For those patients who have small lesions that are amenable to either surgery or radiotherapy, then it does make sense to give them targeted therapy. We do see with tucatinib that it may be possible to delay giving local therapy. The patients for whom this has the most potential to be practice-changing is patients who may require whole-brain radiotherapy. We see term cognitive and even short-term cognitive adverse events with whole-brain radiotherapy. If there is a small molecule that can delay progression in the CNS, then we could think about delaying whole-brain radiotherapy. So, there's still a role, but it just may change the sequencing in terms of thinking about that.
TARGETED ONCOLOGY: Based on your experience at the meeting, how important is it to have medical conferences that focus on brain metastases?
Kalinsky: In breast cancer, where we see that a lot of patients get into trouble when they develop brain metastases, particularly in triple-negative disease and HER2-positive disease. I think that we're increasingly aware of the importance of having agents that can have some clinical impact in the CNS. Having isolated conferences various disciplines like medical oncology, radiation oncology, and others get together and think about how to report the data that we have and then improve on these paradigms is important. This does reflect real life where on a weekly basis I'm emailing with those kind of specialists to think about how to treat our patients. At my institution, we also have oncology tumor boards regularly with these types of specialists.

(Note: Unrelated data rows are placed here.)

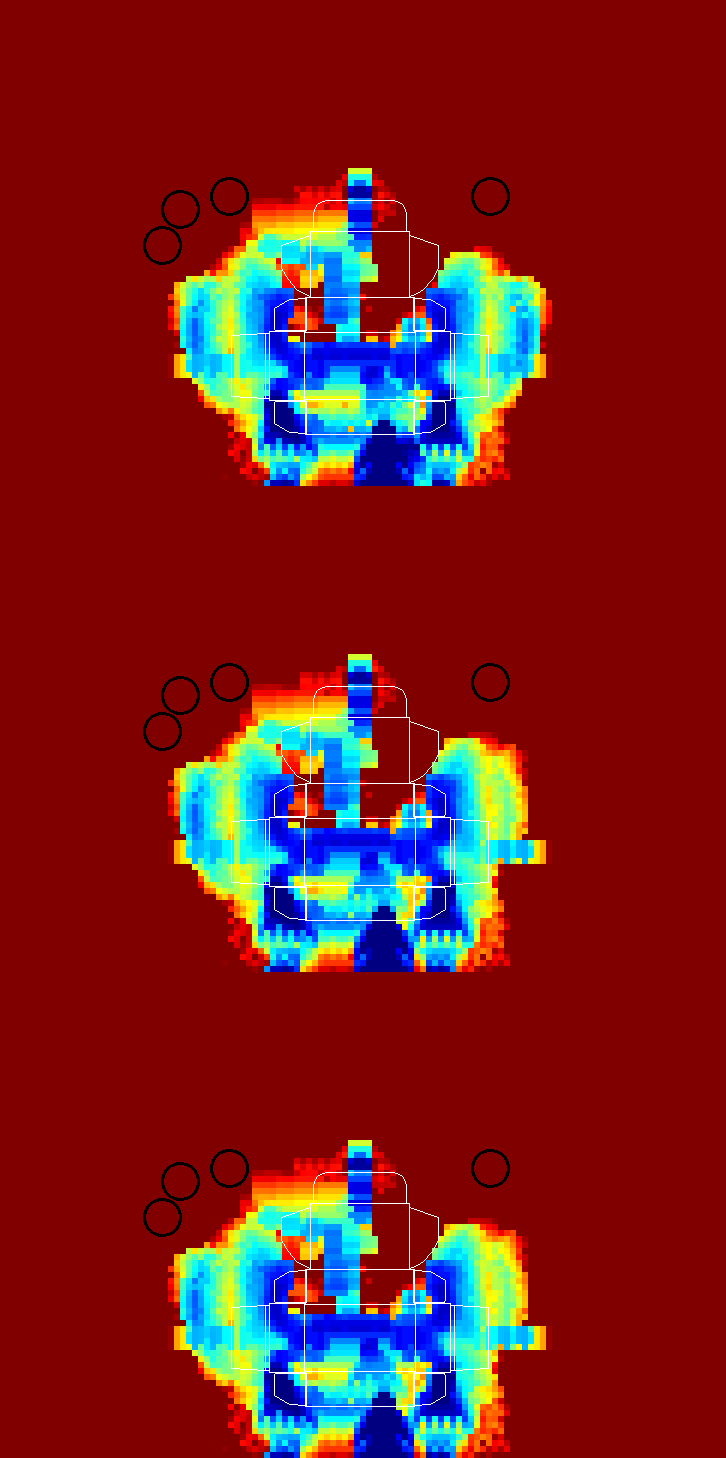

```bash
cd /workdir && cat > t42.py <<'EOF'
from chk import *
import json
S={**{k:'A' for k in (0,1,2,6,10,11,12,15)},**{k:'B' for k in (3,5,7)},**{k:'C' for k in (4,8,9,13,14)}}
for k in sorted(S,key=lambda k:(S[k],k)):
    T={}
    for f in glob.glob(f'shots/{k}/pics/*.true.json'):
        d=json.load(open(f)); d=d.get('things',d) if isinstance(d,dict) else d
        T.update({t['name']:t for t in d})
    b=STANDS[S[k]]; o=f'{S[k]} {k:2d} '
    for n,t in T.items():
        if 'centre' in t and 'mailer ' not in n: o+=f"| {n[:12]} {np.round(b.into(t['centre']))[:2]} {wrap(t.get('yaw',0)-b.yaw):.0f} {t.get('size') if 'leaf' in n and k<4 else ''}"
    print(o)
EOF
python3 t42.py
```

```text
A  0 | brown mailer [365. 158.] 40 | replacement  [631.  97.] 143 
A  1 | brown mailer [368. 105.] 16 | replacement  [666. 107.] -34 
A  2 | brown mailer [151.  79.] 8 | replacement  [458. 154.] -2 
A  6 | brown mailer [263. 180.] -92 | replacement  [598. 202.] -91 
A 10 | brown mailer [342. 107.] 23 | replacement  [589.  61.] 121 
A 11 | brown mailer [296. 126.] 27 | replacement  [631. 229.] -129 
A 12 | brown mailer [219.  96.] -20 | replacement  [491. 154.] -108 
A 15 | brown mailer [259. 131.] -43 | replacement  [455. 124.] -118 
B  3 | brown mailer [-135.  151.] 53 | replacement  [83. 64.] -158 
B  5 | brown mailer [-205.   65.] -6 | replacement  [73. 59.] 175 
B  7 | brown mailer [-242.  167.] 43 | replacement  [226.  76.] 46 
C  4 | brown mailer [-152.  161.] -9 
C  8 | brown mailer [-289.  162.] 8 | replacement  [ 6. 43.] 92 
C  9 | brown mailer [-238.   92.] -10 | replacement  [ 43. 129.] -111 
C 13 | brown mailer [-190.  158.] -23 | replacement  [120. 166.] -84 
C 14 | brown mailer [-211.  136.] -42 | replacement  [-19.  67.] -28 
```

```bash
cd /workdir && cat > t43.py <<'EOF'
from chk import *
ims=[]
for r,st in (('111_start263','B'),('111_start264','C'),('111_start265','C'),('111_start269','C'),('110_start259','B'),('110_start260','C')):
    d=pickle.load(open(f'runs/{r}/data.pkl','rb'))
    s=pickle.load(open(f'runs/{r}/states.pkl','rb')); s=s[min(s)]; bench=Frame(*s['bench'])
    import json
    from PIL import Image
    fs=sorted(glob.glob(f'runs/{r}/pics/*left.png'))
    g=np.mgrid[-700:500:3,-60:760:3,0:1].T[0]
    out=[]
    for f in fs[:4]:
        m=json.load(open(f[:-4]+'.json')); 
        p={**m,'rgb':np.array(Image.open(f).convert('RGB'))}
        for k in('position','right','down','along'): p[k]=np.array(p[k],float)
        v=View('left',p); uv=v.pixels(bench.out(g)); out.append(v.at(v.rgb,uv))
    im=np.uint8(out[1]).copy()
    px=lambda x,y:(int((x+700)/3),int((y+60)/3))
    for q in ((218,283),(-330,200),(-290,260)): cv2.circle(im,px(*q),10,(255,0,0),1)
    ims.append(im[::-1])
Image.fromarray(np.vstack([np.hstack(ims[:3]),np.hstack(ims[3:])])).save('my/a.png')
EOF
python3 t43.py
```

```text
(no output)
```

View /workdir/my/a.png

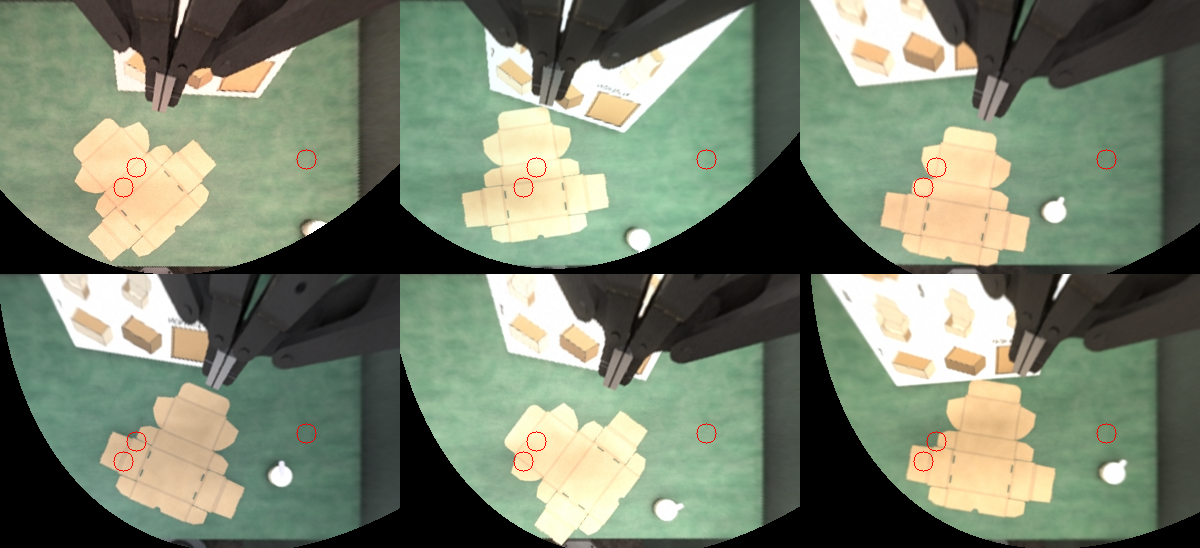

Highlighting the kind of synergy and collaboration that happens between these specialists in a conference setting makes a lot of sense.
TARGETED ONCOLOGY: What research do you have ongoing in the realm of breast cancer with brain metastases?
Kalinsky: I am involved in a study that was reported at this year’s American Society of Clinical Oncology Annual Meeting, and we’re hoping to submit it as a manuscript. It was a study in which we looked cerebrospinal fluid One of the issues that we identified was that doing standard pathologic assessments that patient's may require a number of tests. What we were doing was asking the question of whether we could use this microfluidic device to determine the presence or absence of leptomeningeal disease and whether or not it was better than what we usually use. We did see small number of patients with some concordance and identification that we might not have seen with normal evaluation. We plan to report on this further in the future.